What is due diligence?

Types of due diligence

How to conduct due diligence

 

What is due diligence? 

Also termed reasonable diligence and common diligence, Black’s Law Dictionary defines due diligence as “the diligence reasonably expected from, and ordinarily exercised by, a person who seeks to satisfy a legal requirement or to discharge an obligation.  

Due diligence in terms of corporations and securities is “a prospective buyer’s or broker’s investigation and analysis of a target company, a piece of property, or a newly issued security. 

Due diligence is one of the most crucial tasks that a lawyer can perform for a client planning a purchase or merger. Diligence teams ensure that undertaking a deal won’t backfire and damage their client’s operations. To do so, the diligence team must establish a seller’s risk profile by examining its past actions, its present situation, and its future ambitions. 

Types of due diligence  

There are various types of due diligence which fall into two general categories, “hard” due diligence and “soft” due diligence, though there are plenty of overlaps between the two.

Hard due diligence

Hard due diligence is a study of the facts about a potential purchase: analyzing numbers and data.

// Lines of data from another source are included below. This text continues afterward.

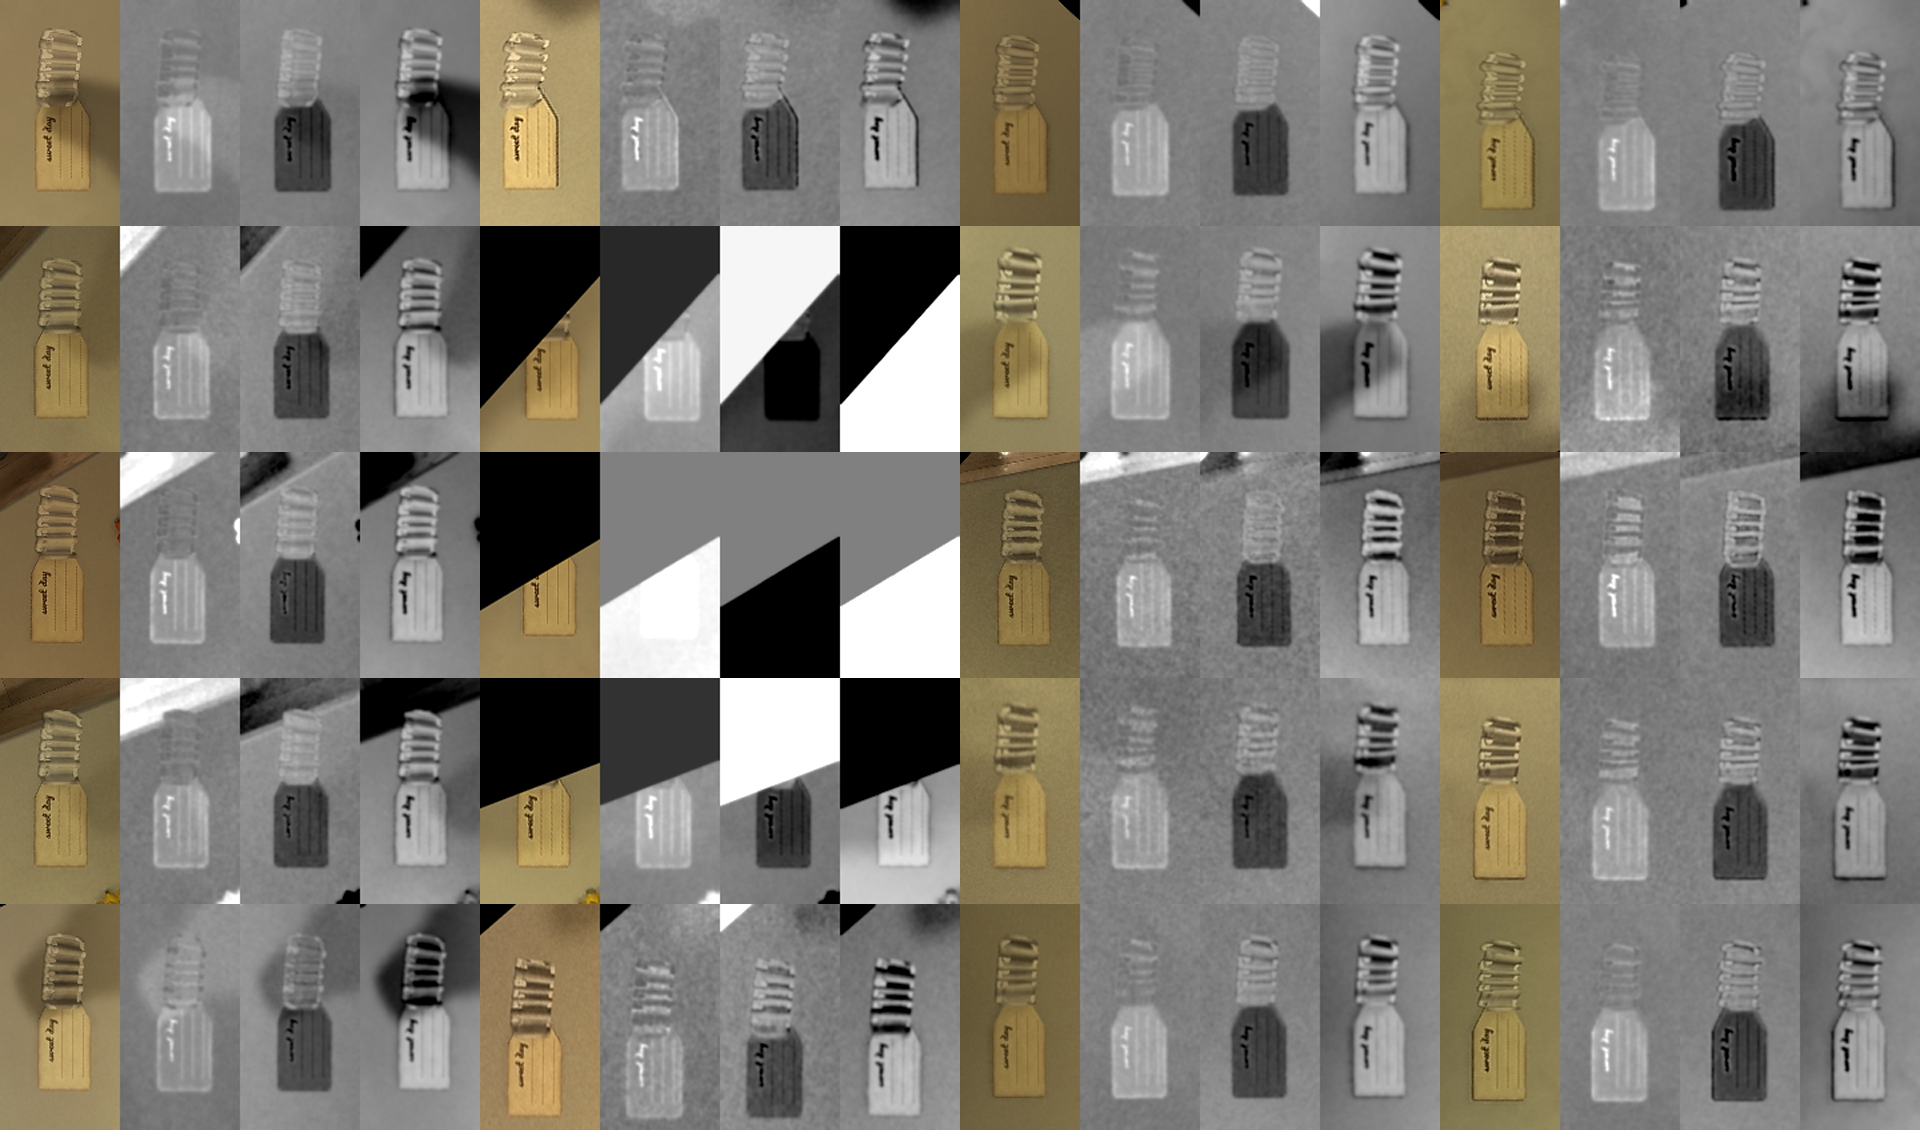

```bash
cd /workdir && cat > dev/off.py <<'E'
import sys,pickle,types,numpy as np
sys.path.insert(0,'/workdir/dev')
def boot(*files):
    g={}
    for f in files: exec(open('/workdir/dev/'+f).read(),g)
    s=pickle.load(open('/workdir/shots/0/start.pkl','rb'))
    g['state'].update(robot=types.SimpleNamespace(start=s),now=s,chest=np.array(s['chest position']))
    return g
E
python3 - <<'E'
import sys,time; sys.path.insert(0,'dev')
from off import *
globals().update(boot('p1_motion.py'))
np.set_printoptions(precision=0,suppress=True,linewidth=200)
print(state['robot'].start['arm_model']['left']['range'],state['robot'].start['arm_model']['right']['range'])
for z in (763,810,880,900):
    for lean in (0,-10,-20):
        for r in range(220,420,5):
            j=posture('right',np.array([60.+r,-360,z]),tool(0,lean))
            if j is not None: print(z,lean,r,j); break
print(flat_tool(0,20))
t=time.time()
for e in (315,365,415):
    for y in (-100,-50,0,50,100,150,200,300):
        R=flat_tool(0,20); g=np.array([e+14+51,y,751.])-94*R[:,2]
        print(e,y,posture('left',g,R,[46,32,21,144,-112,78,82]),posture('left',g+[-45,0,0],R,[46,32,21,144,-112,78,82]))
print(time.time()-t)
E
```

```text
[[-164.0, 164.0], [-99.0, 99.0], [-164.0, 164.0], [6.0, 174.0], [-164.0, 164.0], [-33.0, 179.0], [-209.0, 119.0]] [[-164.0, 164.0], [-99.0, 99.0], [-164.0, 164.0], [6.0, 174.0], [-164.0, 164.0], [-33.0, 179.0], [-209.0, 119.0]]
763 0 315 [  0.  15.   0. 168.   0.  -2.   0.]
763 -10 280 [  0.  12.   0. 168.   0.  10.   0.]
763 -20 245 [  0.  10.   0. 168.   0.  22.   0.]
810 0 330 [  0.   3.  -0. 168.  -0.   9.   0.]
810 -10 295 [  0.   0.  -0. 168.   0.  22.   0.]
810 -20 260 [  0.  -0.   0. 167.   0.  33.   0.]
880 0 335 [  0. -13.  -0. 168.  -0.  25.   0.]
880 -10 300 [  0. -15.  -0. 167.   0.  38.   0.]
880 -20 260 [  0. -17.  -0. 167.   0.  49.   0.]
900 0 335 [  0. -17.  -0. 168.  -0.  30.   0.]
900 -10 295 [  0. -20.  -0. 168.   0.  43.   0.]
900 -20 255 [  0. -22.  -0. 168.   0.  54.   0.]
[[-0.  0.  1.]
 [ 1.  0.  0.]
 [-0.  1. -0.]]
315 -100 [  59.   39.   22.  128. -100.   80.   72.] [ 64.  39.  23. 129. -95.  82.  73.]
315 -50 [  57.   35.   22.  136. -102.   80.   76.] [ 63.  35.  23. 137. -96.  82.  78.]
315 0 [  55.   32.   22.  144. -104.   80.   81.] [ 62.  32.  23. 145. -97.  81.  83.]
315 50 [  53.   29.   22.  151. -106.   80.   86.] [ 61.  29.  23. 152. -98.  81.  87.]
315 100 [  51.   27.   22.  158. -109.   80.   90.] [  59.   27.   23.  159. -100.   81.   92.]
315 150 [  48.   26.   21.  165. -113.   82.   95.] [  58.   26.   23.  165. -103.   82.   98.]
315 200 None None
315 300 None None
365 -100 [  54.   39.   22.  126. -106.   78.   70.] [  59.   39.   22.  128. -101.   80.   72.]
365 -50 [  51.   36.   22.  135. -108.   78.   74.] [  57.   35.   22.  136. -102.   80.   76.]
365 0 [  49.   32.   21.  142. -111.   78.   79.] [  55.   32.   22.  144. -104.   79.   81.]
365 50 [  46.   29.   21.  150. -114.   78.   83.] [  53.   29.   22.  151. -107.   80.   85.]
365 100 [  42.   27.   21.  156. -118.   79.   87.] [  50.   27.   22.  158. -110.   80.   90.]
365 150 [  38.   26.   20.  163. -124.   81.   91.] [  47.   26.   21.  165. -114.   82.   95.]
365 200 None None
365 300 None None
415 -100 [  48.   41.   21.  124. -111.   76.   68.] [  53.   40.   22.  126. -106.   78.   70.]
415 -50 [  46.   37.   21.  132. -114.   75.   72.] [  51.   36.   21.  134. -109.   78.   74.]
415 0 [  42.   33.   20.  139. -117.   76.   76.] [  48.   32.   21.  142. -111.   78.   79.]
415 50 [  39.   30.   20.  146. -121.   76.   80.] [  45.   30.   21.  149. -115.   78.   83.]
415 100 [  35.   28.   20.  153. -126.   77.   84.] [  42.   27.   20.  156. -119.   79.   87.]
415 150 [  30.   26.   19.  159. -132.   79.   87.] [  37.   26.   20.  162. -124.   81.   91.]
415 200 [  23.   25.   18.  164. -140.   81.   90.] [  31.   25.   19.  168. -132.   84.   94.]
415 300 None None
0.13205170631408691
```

It means delving into financial documents, contracts, licensing agreements, litigation proceedings. Further, it’s about determining a seller’s tax exposures and liabilities and assessing if the target complies with various regulations and laws.

Areas of diligence here include:

  • Operational due diligence
  • Tax due diligence
  • Legal due diligence
  • IP due diligence

Soft due diligence

Soft due diligence investigates a seller’s corporate culture. Diligence teams analyze how the seller’s business works, from its managers to its employees to its customers and clients, and how much of an integration challenge these could pose.

Areas of diligence here include:

  • Commercial due diligence
  • Human resources due diligence
  • Environmental due diligence

Conducting diligence means acquiring in-depth knowledge of the seller, across a wide variety of areas and in different contexts.

For example, there’s the financial context:

  • If the buyer is acquiring a company, is this company financially sound?
  • If it entails a real estate purchase, has the current owner correctly valued the property
  • Does it have any outstanding claims on it, like government liens?

Then there’s the operational context:

  • How does the potential acquisition function?
  • Are there flaws in its business model—serious enough for the buyer to consider pulling out of the deal?

The diligence team should give the buyer everything that it needs to make a well-informed strategic decision.

 

Context-specific due diligence ↓

 

 

M&A due diligence

Due diligence can make or break a merger or acquisition. Conducting diligence is how the prospective buyer gathers evidence to determine whether the seller is financially sound, to see if it’s a good cultural and technological fit for its existing operations, and what issues could delay or end the deal.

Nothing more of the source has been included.